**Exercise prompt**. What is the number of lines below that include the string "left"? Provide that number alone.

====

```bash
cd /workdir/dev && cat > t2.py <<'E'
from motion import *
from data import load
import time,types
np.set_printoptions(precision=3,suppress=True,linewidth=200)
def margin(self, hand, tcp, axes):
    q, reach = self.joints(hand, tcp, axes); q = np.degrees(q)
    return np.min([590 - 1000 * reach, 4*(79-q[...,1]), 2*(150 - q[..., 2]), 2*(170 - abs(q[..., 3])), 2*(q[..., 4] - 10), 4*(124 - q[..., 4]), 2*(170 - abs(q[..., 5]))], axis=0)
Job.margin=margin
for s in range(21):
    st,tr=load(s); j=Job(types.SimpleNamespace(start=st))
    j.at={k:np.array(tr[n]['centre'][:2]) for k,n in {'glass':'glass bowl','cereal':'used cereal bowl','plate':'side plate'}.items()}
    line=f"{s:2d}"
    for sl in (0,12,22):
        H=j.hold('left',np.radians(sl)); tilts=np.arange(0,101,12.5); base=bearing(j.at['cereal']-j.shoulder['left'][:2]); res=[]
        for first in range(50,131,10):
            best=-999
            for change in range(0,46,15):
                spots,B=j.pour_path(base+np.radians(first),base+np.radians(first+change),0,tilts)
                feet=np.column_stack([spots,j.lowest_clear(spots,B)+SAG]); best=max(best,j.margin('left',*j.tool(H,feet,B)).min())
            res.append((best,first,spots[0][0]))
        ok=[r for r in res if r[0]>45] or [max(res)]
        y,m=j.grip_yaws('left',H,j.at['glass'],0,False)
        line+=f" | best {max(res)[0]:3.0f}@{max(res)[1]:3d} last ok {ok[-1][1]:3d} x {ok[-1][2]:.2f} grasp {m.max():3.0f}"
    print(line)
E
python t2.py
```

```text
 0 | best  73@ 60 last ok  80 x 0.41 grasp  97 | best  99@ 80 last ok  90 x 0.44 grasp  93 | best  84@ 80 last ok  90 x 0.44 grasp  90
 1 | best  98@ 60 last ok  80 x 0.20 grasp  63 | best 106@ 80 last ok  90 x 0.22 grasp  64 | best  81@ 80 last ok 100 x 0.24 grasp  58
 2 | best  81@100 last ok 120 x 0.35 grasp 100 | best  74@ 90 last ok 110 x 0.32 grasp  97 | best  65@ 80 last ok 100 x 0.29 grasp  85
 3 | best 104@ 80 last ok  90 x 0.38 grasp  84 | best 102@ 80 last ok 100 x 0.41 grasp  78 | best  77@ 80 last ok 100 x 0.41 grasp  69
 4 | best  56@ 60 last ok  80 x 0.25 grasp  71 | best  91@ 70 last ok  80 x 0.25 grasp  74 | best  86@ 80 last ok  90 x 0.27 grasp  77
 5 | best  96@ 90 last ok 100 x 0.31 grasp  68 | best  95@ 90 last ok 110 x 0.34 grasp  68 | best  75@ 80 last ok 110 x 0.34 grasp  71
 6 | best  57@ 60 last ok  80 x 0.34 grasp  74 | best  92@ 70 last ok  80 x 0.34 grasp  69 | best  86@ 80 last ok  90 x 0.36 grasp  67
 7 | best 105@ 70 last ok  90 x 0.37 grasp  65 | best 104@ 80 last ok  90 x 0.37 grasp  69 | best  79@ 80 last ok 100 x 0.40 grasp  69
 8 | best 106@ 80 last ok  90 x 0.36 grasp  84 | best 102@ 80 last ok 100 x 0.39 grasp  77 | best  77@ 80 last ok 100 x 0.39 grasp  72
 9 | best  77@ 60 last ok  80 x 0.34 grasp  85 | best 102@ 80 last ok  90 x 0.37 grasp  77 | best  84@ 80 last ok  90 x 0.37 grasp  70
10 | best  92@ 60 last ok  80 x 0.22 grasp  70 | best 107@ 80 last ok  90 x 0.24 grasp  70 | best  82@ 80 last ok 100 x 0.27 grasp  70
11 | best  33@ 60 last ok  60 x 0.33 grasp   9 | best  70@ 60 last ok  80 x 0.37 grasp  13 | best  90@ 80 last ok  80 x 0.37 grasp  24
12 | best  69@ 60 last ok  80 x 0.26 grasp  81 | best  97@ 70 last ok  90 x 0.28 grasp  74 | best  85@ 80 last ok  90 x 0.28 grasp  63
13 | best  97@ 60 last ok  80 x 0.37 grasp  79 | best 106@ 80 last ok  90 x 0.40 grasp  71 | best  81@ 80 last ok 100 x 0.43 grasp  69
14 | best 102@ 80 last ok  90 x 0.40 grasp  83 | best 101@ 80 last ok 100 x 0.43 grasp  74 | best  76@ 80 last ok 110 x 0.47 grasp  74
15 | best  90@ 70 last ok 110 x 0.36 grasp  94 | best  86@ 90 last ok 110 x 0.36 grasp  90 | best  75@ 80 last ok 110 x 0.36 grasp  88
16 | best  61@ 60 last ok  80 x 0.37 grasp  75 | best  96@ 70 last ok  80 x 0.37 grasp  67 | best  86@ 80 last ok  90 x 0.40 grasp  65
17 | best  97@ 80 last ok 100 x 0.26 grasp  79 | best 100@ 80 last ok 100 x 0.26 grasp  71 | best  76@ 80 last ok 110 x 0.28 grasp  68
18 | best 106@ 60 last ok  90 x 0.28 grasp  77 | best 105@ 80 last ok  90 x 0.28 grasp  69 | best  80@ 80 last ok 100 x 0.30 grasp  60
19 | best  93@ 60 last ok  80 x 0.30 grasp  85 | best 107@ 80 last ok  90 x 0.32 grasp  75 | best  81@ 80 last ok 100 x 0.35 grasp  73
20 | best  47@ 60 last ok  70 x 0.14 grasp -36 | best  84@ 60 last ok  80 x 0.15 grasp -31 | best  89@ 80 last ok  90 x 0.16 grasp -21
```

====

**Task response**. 3